The first move on what becomes an assembly line of treatment may seem to have been made voluntarily. But the 'natural' desire for parenthood is soon overwhelmed by the technology involved. Being defined as infertile ensures an immediate transformation from a woman healthy in all respects, who happens not to have produced a child, into a 'patient'. Any sense that an infertile woman continues to retain 'choice' or agency is illusory. Even before arriving at the IVF clinic, a woman has at the very least had her sexual life reduced to a series of encounters marked by circles on a temperature chart in attempts to predict ovulation, and a set of extremely painful treatments behind her usually carried out without anaesthetic, as air and/or dye is forced through her fallopian tubes. With little indication that such procedures rarely work, she may have had fallopian tubes reconstructed more than once, her navel reduced to an area of zero nerve sensation through laparoscopies, and major surgery to remove consequent adhesions. Students may even have practised steering the laparoscope or vaginal examinations on her during her operations, about which she will know nothing. At the lowest end of the technology, any woman given a temperature chart , a set of instructions about when to have sex, and faced with the 'evidence' of her failure as a woman by allowing herself to be labelled 'subfertile' would be brave to ask her gynaecologist for a speculum, mirror and instructions on what a 'ripe' cervix and cervical mucous looked and felt like as this might be of more use. IVF and other forms of embryo transfer technology have
displaced investigation into causes of infertility. This
is not necessarily the choice of the infertile women themselves,
but the result of the research priorities being driven
by those 'pharmocrats' Risks of treatment are rarely explained. Ever increasing
doses of Clomiphene, with its inherent risk of multiple
birth at 'best' and over stimulation of her ovaries leading
to cysts, or ovarian cancer at worst, will be prescribed
with no encouragement from her consultant to question
possible side-effects. Painful injections of Perganol
will be given, and even if the egg capture is successful,
and the embryo implants, it will still be bombarded with
more and more drugs. No one will be able to answer truthfully
whether the resultant baby might, (like the sons and daughters
of women who took DES), be a walking time bomb, who will
later develop cancer, or have fertility problems of its
own. Issues surrounding the necessity for egg collection
for embryo research is an active discouragement to the
medical practitioners to modify the dosage to produce
only the eggs necessary.The opportunity to have IVF treatment
on the NHS is available to so few women, that any questioning
of the treatment given will carry the unacknowledged fear
that it will result in a more acquiescent 'patient' being
given priority. Socially, once the woman has admitted
receiving treatment, "giving up" before financial resources
are exhausted becomes almost impossible: to the stigma
of infertility which already existed, an additional one
is thereby added, that of 'not trying hard enough'
Yet the 'infertile' population is in itself not a unified
whole. Writing as if all infertile women have the same
access to this technology is misleading: it ignore the
unequal access across class and race boundaries. The greatest
level of infertility is likely to be in those who have
had the worst deal on contraceptive treatment, or their
gynaecological problems ignored or misdiagnosed. These
are, not surprisingly, in Britain likely to be poor, of
Asian or Afro-Caribbean origin, probably living in inner
city areas, possibly given IUD or even in some cases Depo-Provera.

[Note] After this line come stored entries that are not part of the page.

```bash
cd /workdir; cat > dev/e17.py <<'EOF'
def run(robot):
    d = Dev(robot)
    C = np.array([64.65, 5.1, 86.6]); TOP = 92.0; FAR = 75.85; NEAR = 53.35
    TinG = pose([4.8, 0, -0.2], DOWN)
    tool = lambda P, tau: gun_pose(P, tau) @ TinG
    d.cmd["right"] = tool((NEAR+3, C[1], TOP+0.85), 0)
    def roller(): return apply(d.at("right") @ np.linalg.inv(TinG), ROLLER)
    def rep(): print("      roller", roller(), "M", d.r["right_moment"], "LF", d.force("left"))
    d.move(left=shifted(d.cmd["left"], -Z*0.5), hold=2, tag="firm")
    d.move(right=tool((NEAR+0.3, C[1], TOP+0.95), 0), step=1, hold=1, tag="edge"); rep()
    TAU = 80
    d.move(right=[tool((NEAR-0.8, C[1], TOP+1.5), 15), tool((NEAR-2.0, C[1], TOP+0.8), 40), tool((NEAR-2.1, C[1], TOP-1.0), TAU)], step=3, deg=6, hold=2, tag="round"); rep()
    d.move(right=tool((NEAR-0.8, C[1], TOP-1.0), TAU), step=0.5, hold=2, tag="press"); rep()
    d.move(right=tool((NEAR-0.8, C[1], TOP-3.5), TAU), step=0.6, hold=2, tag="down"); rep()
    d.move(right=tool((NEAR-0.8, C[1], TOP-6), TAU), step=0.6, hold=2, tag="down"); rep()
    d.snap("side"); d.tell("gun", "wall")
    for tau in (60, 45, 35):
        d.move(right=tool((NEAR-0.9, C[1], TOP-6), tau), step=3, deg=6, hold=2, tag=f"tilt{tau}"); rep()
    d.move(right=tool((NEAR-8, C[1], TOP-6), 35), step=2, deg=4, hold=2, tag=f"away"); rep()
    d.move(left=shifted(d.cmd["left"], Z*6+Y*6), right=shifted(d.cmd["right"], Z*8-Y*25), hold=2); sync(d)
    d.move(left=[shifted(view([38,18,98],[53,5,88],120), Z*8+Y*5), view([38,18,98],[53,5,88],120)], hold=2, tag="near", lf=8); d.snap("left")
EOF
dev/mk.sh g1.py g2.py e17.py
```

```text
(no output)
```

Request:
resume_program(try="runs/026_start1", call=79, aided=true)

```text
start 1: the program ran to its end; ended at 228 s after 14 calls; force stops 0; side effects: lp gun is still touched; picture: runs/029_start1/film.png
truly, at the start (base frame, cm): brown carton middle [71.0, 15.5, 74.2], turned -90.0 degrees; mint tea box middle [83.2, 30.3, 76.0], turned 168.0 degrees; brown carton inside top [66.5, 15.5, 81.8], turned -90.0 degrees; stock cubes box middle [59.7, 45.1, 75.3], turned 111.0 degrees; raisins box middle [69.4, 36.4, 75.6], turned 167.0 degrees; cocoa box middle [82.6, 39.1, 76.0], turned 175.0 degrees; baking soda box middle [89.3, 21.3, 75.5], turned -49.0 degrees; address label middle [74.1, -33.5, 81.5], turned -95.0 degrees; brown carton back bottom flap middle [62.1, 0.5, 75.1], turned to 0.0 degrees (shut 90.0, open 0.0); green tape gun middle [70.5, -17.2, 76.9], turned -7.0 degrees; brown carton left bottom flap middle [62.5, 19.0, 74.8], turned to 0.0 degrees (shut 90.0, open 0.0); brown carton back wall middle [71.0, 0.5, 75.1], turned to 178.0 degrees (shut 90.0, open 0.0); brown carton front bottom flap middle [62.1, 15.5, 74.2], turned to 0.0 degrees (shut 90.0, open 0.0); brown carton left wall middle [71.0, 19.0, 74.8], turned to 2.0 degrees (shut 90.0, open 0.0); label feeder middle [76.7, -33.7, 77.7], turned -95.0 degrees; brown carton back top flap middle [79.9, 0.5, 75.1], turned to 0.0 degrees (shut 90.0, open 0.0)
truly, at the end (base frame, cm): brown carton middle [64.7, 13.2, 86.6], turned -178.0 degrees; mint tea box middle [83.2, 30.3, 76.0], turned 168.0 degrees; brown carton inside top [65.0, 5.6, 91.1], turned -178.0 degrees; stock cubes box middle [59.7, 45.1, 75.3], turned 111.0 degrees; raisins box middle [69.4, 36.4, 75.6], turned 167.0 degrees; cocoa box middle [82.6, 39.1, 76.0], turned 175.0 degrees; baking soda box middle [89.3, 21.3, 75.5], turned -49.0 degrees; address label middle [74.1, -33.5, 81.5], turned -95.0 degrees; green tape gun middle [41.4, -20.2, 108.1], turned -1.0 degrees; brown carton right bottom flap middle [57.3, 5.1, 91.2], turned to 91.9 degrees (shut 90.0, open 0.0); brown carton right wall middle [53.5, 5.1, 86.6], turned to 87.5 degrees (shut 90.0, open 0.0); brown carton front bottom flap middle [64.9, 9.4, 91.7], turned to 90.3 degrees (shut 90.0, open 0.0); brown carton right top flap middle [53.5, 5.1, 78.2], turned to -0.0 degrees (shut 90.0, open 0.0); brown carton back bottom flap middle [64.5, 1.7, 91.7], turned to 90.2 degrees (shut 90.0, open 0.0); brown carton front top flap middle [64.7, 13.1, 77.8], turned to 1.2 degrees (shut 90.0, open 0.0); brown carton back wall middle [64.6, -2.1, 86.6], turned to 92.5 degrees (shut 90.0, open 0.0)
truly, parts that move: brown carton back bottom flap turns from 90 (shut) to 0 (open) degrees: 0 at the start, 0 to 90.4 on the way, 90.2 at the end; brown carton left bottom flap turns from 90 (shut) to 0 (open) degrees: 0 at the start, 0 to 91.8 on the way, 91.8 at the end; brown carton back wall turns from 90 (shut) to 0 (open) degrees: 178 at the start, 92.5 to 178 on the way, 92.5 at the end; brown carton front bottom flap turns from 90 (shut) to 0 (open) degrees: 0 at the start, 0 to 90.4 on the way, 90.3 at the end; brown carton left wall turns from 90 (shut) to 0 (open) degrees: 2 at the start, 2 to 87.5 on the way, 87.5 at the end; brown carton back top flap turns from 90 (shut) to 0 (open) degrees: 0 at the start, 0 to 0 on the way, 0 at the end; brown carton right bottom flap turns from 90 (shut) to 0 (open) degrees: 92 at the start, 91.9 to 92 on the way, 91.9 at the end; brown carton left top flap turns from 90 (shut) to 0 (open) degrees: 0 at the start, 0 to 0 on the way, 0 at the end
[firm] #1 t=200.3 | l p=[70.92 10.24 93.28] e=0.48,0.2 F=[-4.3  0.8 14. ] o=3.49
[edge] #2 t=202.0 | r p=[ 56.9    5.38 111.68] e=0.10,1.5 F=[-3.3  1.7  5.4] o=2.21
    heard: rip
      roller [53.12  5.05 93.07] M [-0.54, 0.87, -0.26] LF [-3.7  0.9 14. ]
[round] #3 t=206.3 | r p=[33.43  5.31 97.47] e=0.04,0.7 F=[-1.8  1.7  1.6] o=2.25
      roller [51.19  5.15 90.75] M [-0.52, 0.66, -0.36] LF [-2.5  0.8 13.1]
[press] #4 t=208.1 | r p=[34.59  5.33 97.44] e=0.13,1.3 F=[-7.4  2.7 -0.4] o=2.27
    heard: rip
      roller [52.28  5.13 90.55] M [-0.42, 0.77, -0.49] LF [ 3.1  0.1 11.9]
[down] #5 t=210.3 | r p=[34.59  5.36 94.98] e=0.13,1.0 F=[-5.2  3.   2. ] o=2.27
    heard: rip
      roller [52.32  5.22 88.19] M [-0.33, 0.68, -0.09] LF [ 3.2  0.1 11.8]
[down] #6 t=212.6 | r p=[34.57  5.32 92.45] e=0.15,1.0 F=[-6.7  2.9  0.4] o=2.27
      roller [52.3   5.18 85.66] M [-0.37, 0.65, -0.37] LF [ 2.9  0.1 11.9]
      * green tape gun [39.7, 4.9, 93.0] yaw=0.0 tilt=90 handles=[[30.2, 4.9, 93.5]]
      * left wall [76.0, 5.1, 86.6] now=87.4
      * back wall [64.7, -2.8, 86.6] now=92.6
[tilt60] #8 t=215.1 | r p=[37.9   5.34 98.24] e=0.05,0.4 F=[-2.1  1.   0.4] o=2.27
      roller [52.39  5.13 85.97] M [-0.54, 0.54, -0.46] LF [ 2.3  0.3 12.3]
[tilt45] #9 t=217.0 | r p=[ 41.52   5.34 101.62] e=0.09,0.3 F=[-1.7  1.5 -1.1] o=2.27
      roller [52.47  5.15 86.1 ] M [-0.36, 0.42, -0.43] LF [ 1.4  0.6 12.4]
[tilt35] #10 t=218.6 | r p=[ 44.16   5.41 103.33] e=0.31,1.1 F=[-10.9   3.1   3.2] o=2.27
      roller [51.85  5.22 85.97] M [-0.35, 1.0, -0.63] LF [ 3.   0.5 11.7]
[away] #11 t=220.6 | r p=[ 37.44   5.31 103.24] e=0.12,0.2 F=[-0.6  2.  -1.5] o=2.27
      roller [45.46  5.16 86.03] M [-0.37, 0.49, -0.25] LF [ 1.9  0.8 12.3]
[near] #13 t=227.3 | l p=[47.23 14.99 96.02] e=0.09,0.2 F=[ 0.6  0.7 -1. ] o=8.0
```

Athough they might live which within reach of teaching
hospitals where the few IVF research projects operating
in NHS hospitals take place, they are less likely to be
referred for IVF and are less likely to be able to afford
the costs
The ownership of embryos themselves have become an issue:
pressure on research clinics for eggs leads to couples
being encouraged to sign over 'spare' embryos. The 'problem'
of the several thousand frozen unclaimed embryos is currently
being discussed on television chat shows, as to whether
these can be 'donated' to infertile couples, or whether
they remain legally the property of their parents who
should be able to vet potential recipients. Dworkin has expressed the fear that the end result may
be breeding brothels as middleclass ovaries are superovulated
to produce eggs which will be hatched in wombs of the
lower classes, creating a caste of 'reproductive prostitutes'.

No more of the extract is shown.